Too many of the men around there were like the one who was fighting, more uncaringly dirty than shabby, casual about possessions especially if they were someone else’s, not particularly honorable and not particularly interested in being so. When the fight first started they were no more than amused, expecting the man to have no trouble with the woman. When the trouble started their amusement died, and two or three of them had gotten to their feet to urge on and yell to the man who was making them all feel like fools. When the fighter had set himself for the final charge, one of the standing men must have slipped up behind the woman in the growing dark; the first I saw of him was when he tripped the woman in her backward jump, destroying her balance and sending her down on her head. He was away again immediately, getting himself out of danger’s reach, but the damage had already been done. The woman was down and dizzy from hitting her head, and the man above her didn’t hesitate. He came forward with a yell of triumph and raised that monstrous sword two-handed directly above his head, gleefully ready to bring it down right into her.

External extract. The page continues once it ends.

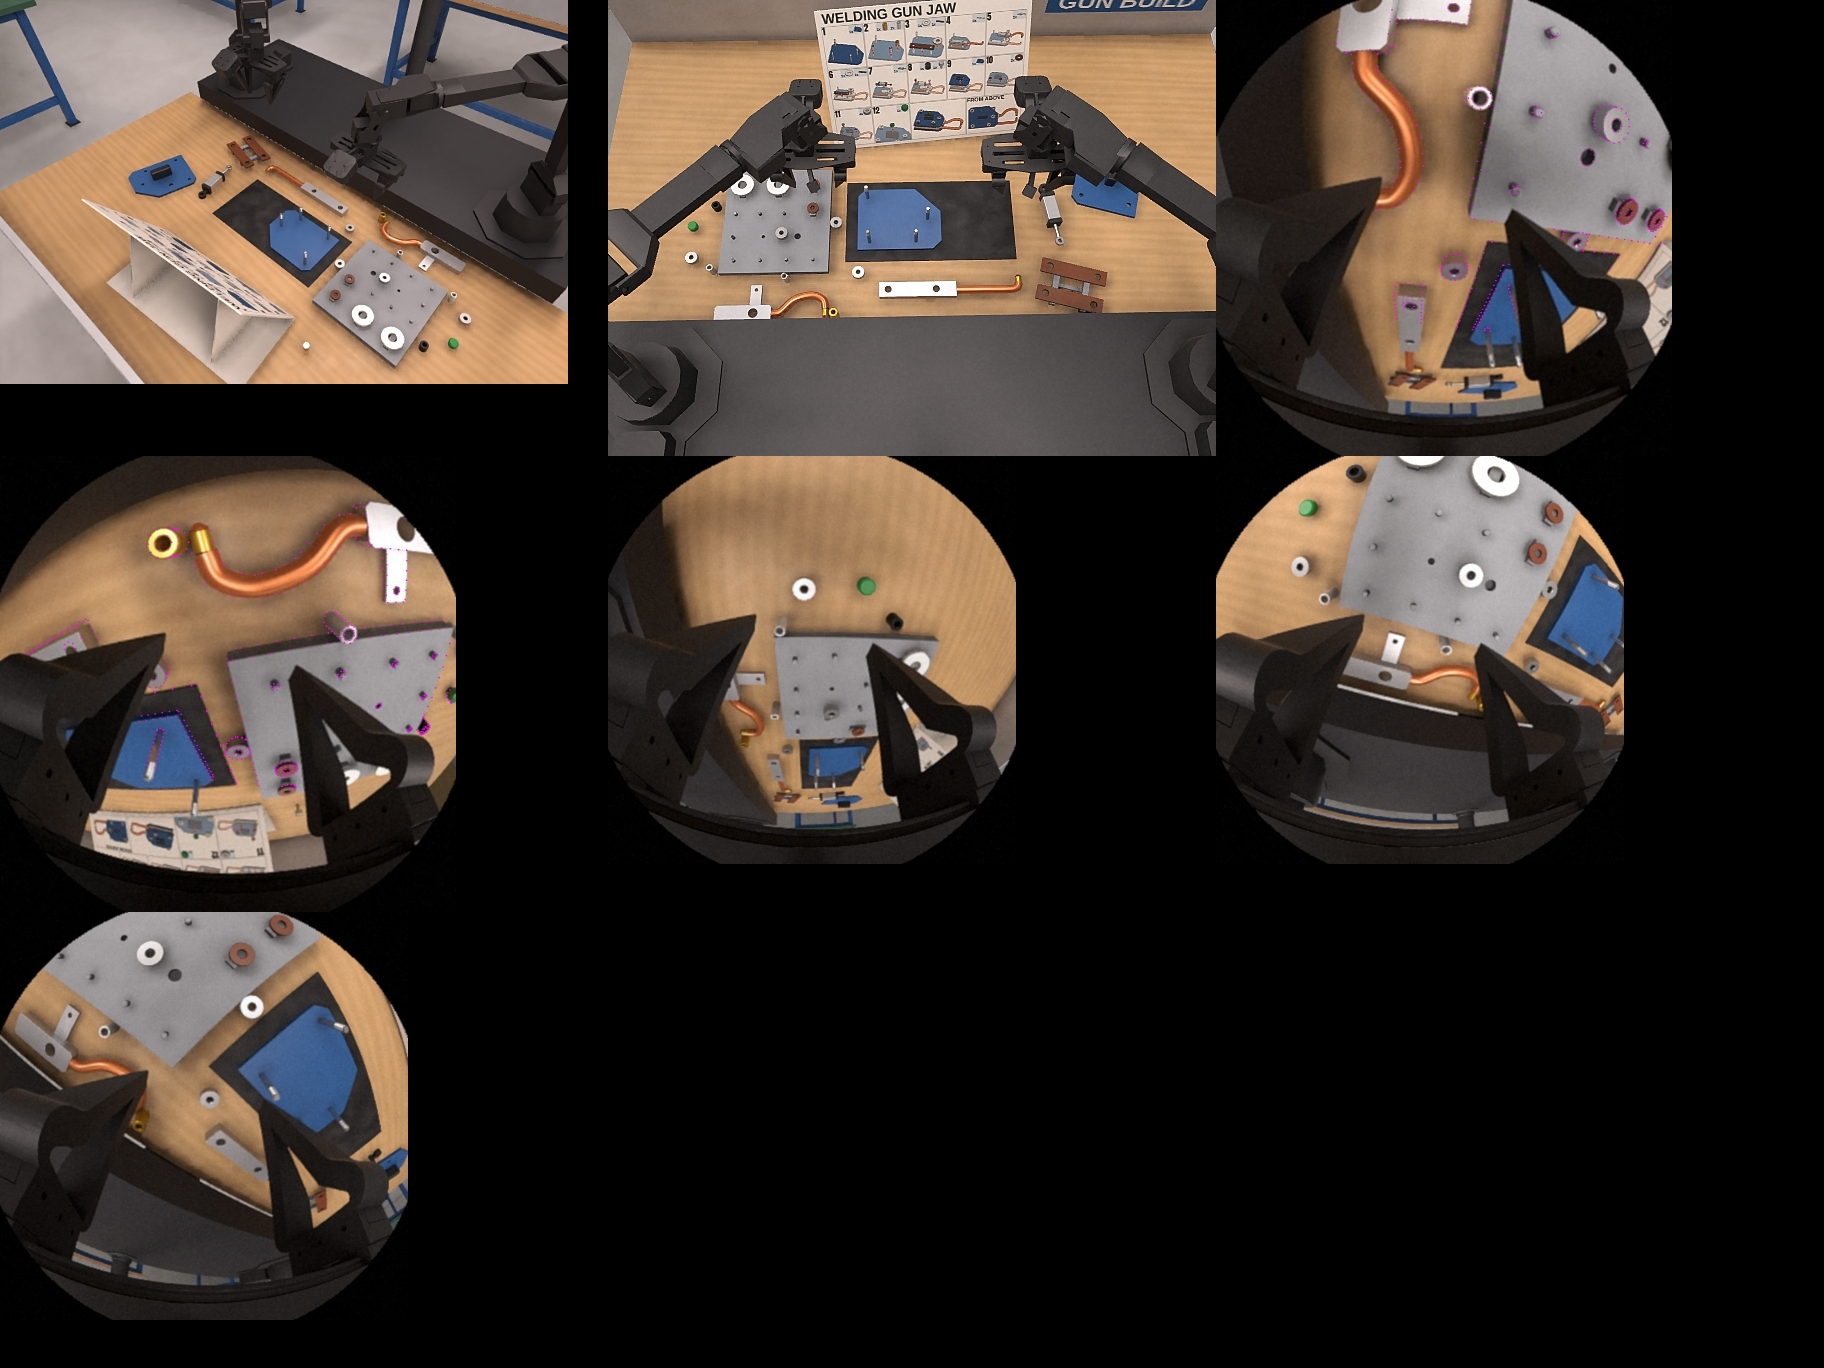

I’d done a lot of agonizing up till then about what I could and couldn’t do to another living being, but when I saw the woman about to die all conscious thought and decision went by the boards. Without the least hesitation I hit the man with insecurity, a hard enough jolt to make him unsure about everything, including his balance. That giant sword above his head was suddenly leaning too far back for him to have a really good grip on it—or, at least the insecurity made him believe-so all he could do was twist around as he let it fall, bringing it down safely behind him before he was hurt by it. I began getting to my feet just as he turned his head to look at the woman, his eyes gauging the distance to be sure he would reach her with a single sweep of the blade no matter how insecure he felt. I couldn’t let him hurt her for trying to help me, I just couldn’t, but before the problem became critical a new element was added to the scene.